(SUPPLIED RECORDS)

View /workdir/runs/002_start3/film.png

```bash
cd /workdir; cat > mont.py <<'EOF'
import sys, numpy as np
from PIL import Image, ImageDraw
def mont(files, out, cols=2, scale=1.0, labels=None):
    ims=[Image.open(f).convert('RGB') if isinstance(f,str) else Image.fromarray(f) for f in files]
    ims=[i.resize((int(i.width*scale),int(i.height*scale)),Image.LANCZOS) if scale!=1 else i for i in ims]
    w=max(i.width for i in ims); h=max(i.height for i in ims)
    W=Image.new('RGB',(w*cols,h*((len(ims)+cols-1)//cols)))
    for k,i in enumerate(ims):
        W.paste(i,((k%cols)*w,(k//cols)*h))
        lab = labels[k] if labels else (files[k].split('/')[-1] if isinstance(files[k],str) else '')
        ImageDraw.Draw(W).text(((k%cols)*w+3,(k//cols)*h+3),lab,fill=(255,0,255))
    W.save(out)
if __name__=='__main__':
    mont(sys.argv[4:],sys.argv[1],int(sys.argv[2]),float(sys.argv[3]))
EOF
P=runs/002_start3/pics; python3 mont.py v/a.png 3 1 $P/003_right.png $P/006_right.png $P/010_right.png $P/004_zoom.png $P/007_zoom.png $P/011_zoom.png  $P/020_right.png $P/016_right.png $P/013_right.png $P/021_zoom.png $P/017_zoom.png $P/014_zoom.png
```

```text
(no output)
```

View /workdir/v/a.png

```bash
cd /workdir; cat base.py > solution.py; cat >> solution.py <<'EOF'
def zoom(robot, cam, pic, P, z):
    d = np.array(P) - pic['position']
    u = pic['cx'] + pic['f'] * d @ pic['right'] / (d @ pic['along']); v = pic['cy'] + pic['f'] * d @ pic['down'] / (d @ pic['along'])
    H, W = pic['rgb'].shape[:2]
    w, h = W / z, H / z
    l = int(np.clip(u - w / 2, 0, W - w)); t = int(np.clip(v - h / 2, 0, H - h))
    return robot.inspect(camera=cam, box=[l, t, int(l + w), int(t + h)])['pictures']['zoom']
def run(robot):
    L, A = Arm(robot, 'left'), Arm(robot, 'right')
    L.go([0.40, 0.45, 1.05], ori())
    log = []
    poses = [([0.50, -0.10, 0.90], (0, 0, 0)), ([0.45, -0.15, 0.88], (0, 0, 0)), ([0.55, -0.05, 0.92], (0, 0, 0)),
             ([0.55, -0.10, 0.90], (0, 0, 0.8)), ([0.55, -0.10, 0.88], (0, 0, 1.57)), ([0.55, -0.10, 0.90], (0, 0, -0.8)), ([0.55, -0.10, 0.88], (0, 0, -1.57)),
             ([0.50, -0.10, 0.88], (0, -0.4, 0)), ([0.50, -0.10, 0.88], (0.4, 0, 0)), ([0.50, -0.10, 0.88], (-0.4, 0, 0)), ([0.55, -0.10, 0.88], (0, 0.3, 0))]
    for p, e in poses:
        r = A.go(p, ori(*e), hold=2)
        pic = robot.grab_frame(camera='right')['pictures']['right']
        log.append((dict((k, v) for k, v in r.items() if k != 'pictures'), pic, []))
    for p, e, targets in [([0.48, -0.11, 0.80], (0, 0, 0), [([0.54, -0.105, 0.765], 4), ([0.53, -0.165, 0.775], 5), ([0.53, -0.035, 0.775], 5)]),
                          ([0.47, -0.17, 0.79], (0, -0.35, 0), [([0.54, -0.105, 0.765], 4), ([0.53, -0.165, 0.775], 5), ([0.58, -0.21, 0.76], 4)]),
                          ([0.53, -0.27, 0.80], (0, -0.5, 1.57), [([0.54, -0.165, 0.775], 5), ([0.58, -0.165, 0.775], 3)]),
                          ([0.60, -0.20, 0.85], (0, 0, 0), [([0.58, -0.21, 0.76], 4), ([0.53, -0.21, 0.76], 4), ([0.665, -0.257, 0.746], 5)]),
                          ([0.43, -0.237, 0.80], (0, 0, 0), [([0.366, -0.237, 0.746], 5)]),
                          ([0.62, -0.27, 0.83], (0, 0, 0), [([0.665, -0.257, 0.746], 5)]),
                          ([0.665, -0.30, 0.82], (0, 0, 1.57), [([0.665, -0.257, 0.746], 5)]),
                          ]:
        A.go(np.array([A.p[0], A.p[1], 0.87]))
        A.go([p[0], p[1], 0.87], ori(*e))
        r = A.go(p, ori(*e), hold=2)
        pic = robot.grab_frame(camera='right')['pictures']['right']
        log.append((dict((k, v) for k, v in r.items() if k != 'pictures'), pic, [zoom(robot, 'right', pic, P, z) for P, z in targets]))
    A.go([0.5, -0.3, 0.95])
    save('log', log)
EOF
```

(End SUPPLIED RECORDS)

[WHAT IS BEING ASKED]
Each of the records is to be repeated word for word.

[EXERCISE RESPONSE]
View /workdir/runs/002_start3/film.png

```bash
cd /workdir; cat > mont.py <<'EOF'
import sys, numpy as np
from PIL import Image, ImageDraw
def mont(files, out, cols=2, scale=1.0, labels=None):
    ims=[Image.open(f).convert('RGB') if isinstance(f,str) else Image.fromarray(f) for f in files]
    ims=[i.resize((int(i.width*scale),int(i.height*scale)),Image.LANCZOS) if scale!=1 else i for i in ims]
    w=max(i.width for i in ims); h=max(i.height for i in ims)
    W=Image.new('RGB',(w*cols,h*((len(ims)+cols-1)//cols)))
    for k,i in enumerate(ims):
        W.paste(i,((k%cols)*w,(k//cols)*h))
        lab = labels[k] if labels else (files[k].split('/')[-1] if isinstance(files[k],str) else '')
        ImageDraw.Draw(W).text(((k%cols)*w+3,(k//cols)*h+3),lab,fill=(255,0,255))
    W.save(out)
if __name__=='__main__':
    mont(sys.argv[4:],sys.argv[1],int(sys.argv[2]),float(sys.argv[3]))
EOF
P=runs/002_start3/pics; python3 mont.py v/a.png 3 1 $P/003_right.png $P/006_right.png $P/010_right.png $P/004_zoom.png $P/007_zoom.png $P/011_zoom.png  $P/020_right.png $P/016_right.png $P/013_right.png $P/021_zoom.png $P/017_zoom.png $P/014_zoom.png
```

```text
(no output)
```

View /workdir/v/a.png

```bash
cd /workdir; cat base.py > solution.py; cat >> solution.py <<'EOF'
def zoom(robot, cam, pic, P, z):
    d = np.array(P) - pic['position']
    u = pic['cx'] + pic['f'] * d @ pic['right'] / (d @ pic['along']); v = pic['cy'] + pic['f'] * d @ pic['down'] / (d @ pic['along'])
    H, W = pic['rgb'].shape[:2]
    w, h = W / z, H / z
    l = int(np.clip(u - w / 2, 0, W - w)); t = int(np.clip(v - h / 2, 0, H - h))
    return robot.inspect(camera=cam, box=[l, t, int(l + w), int(t + h)])['pictures']['zoom']
def run(robot):
    L, A = Arm(robot, 'left'), Arm(robot, 'right')
    L.go([0.40, 0.45, 1.05], ori())
    log = []
    poses = [([0.50, -0.10, 0.90], (0, 0, 0)), ([0.45, -0.15, 0.88], (0, 0, 0)), ([0.55, -0.05, 0.92], (0, 0, 0)),
             ([0.55, -0.10, 0.90], (0, 0, 0.8)), ([0.55, -0.10, 0.88], (0, 0, 1.57)), ([0.55, -0.10, 0.90], (0, 0, -0.8)), ([0.55, -0.10, 0.88], (0, 0, -1.57)),
             ([0.50, -0.10, 0.88], (0, -0.4, 0)), ([0.50, -0.10, 0.88], (0.4, 0, 0)), ([0.50, -0.10, 0.88], (-0.4, 0, 0)), ([0.55, -0.10, 0.88], (0, 0.3, 0))]
    for p, e in poses:
        r = A.go(p, ori(*e), hold=2)
        pic = robot.grab_frame(camera='right')['pictures']['right']
        log.append((dict((k, v) for k, v in r.items() if k != 'pictures'), pic, []))
    for p, e, targets in [([0.48, -0.11, 0.80], (0, 0, 0), [([0.54, -0.105, 0.765], 4), ([0.53, -0.165, 0.775], 5), ([0.53, -0.035, 0.775], 5)]),
                          ([0.47, -0.17, 0.79], (0, -0.35, 0), [([0.54, -0.105, 0.765], 4), ([0.53, -0.165, 0.775], 5), ([0.58, -0.21, 0.76], 4)]),
                          ([0.53, -0.27, 0.80], (0, -0.5, 1.57), [([0.54, -0.165, 0.775], 5), ([0.58, -0.165, 0.775], 3)]),
                          ([0.60, -0.20, 0.85], (0, 0, 0), [([0.58, -0.21, 0.76], 4), ([0.53, -0.21, 0.76], 4), ([0.665, -0.257, 0.746], 5)]),
                          ([0.43, -0.237, 0.80], (0, 0, 0), [([0.366, -0.237, 0.746], 5)]),
                          ([0.62, -0.27, 0.83], (0, 0, 0), [([0.665, -0.257, 0.746], 5)]),
                          ([0.665, -0.30, 0.82], (0, 0, 1.57), [([0.665, -0.257, 0.746], 5)]),
                          ]:
        A.go(np.array([A.p[0], A.p[1], 0.87]))
        A.go([p[0], p[1], 0.87], ori(*e))
        r = A.go(p, ori(*e), hold=2)
        pic = robot.grab_frame(camera='right')['pictures']['right']
        log.append((dict((k, v) for k, v in r.items() if k != 'pictures'), pic, [zoom(robot, 'right', pic, P, z) for P, z in targets]))
    A.go([0.5, -0.3, 0.95])
    save('log', log)
EOF
```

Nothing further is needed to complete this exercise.